“她有什麼好得意的,好像料定沈將軍不會來一般。”
“就是,若不是因為這丫頭是南羌人,怕影響了兩國邦交,我定不會饒了那小小侍衛。”
阿肆聽到這些人的話絲毫不在意,她現在就等著聽沈婉音不能來參加馬術比賽的訊息。
葉閒見阿肆回來,臉上明顯帶著幾分不悅。
“少出去惹事生非,不該說的話就不說,你與那些世家女子有什麼好爭辯的。”
若不是因為只是些小丫頭,葉閒早就讓人吩咐阿肆回來了。
“你是南羌的侍衛,不是不懂事的小丫頭。”
葉閒忽然覺得這個阿肆真是越來越不懂事了。
他應該找個機會讓她認識到自己真正的身份了。
阿肆臉上頓時生出不服之色。
“是他們先詆譭我的,我一個南羌人怎麼能容忍這些大夏女子如此詆譭,而且......”

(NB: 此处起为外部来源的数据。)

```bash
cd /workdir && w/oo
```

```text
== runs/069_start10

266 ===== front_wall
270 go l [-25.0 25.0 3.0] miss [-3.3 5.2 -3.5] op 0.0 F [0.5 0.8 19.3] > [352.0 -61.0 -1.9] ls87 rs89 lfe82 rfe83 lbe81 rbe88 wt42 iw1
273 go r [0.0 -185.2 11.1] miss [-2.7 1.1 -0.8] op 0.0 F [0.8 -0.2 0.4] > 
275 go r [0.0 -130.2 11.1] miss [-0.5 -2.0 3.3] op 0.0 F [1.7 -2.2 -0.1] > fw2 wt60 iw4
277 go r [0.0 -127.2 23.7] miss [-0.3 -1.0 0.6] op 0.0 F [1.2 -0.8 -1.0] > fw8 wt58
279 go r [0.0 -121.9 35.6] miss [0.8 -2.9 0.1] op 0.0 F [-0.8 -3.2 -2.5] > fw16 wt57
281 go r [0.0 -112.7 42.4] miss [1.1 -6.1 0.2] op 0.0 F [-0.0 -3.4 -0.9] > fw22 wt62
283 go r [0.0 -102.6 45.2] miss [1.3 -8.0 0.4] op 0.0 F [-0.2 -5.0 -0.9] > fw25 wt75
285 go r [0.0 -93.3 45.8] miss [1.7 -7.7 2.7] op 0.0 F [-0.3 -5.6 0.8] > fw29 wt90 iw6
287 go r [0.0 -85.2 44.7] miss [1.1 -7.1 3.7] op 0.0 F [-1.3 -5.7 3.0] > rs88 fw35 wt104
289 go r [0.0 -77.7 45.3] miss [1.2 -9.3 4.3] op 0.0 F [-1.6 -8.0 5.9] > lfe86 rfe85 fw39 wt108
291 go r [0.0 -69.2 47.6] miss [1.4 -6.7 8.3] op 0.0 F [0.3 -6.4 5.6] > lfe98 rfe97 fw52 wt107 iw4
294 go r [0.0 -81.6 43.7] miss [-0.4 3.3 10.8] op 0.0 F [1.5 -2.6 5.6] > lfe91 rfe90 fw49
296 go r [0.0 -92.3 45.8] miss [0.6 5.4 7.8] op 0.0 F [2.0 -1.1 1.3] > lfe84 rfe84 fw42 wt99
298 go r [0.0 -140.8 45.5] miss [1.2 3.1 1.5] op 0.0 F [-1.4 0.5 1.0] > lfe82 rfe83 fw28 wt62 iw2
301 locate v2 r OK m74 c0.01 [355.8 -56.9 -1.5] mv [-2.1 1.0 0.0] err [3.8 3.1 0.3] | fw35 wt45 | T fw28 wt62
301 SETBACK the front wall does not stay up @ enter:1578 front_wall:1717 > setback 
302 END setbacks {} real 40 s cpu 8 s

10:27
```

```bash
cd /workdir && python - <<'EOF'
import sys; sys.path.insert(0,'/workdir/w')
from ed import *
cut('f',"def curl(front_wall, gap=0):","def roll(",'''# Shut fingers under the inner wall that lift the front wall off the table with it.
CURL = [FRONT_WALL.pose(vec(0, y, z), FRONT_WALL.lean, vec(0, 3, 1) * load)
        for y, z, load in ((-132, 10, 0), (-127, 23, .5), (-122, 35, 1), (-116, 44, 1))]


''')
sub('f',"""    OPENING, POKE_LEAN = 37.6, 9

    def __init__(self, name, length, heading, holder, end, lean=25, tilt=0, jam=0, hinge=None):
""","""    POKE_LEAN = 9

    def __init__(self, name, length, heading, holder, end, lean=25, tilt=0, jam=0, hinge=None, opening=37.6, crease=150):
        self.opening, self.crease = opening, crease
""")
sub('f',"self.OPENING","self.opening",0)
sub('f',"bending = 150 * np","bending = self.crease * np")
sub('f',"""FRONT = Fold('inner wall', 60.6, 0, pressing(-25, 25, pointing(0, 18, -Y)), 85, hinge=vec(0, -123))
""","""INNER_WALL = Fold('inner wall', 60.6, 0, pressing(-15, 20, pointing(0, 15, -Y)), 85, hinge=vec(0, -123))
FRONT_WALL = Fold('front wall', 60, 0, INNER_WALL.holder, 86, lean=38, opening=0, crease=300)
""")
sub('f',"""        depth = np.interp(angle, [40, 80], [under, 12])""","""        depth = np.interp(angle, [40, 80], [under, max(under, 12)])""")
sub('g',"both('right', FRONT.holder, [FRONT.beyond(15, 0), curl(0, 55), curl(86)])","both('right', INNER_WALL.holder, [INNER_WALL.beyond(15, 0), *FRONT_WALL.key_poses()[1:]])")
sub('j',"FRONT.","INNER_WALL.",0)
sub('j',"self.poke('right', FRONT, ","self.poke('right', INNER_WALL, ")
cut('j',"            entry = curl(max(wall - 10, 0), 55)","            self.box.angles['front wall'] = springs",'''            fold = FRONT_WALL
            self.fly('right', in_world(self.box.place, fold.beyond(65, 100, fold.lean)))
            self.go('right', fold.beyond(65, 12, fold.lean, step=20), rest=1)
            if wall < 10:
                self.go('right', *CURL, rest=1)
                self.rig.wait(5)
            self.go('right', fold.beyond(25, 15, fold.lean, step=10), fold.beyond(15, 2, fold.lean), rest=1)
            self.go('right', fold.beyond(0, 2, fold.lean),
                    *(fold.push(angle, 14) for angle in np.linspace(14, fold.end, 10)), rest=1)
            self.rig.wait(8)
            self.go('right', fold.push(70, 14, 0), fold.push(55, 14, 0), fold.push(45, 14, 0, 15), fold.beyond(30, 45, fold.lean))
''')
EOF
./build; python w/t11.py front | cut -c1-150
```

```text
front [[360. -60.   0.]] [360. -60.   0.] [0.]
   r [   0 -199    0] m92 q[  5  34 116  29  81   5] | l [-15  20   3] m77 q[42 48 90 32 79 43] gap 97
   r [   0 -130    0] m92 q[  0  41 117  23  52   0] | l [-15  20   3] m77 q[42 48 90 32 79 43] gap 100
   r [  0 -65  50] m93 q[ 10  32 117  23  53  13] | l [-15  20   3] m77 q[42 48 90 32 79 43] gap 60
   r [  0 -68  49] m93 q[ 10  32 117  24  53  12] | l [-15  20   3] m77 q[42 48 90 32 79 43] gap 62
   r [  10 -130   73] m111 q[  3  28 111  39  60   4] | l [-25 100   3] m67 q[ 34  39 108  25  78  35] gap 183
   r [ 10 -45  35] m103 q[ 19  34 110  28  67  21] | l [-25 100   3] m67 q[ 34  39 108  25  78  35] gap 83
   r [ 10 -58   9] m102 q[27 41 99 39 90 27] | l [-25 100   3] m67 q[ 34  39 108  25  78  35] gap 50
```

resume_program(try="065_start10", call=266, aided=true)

阿肆很想說,而且她可是大將軍的女兒,身份可不比他們差。
可是迎著葉閒將要發怒的目光她還是把後面的話都給忍了回去。
葉閒似乎是想到她要說什麼一般,一瞬間眼神恐怖的嚇人。
“好了,一會比賽就開始了,你有那個功夫不如好好想想一會要如何奪得頭籌,而不是在這耍嘴皮子。
別以為沈婉音不參加你就贏了。”
一旁的阿三趕緊開口勸慰道。
“大將軍別生氣,我們一定不會給南羌丟臉的。”
葉閒吐出一口氣,給了他們一個眼神示意他們都坐到一旁去。
他有些擔憂的看向馬場的入口處,見依舊沒有沈婉音的身影,臉色才緩和了幾分。
很快姚和郡主和胡清雅等人也一起進了馬場,去了那些貴女坐的位置。
可能是有個貴女與姚和郡主說了剛剛阿肆過來挑釁的事,還指了指對面的人。
阿肆眼睛一瞪看向對面,正好對上姚和郡主帶著怒氣的眼神。
她不屑一笑,她都說了她會用實力說話。
姚和郡主冷哼一聲。
“沈將軍當然會來,這會估計都快到了。”
阿肆徹底笑出聲,毫不畏懼的對上姚和郡主的眼睛。
沈婉音啊沈婉音,你若是不來如何與這些人交代。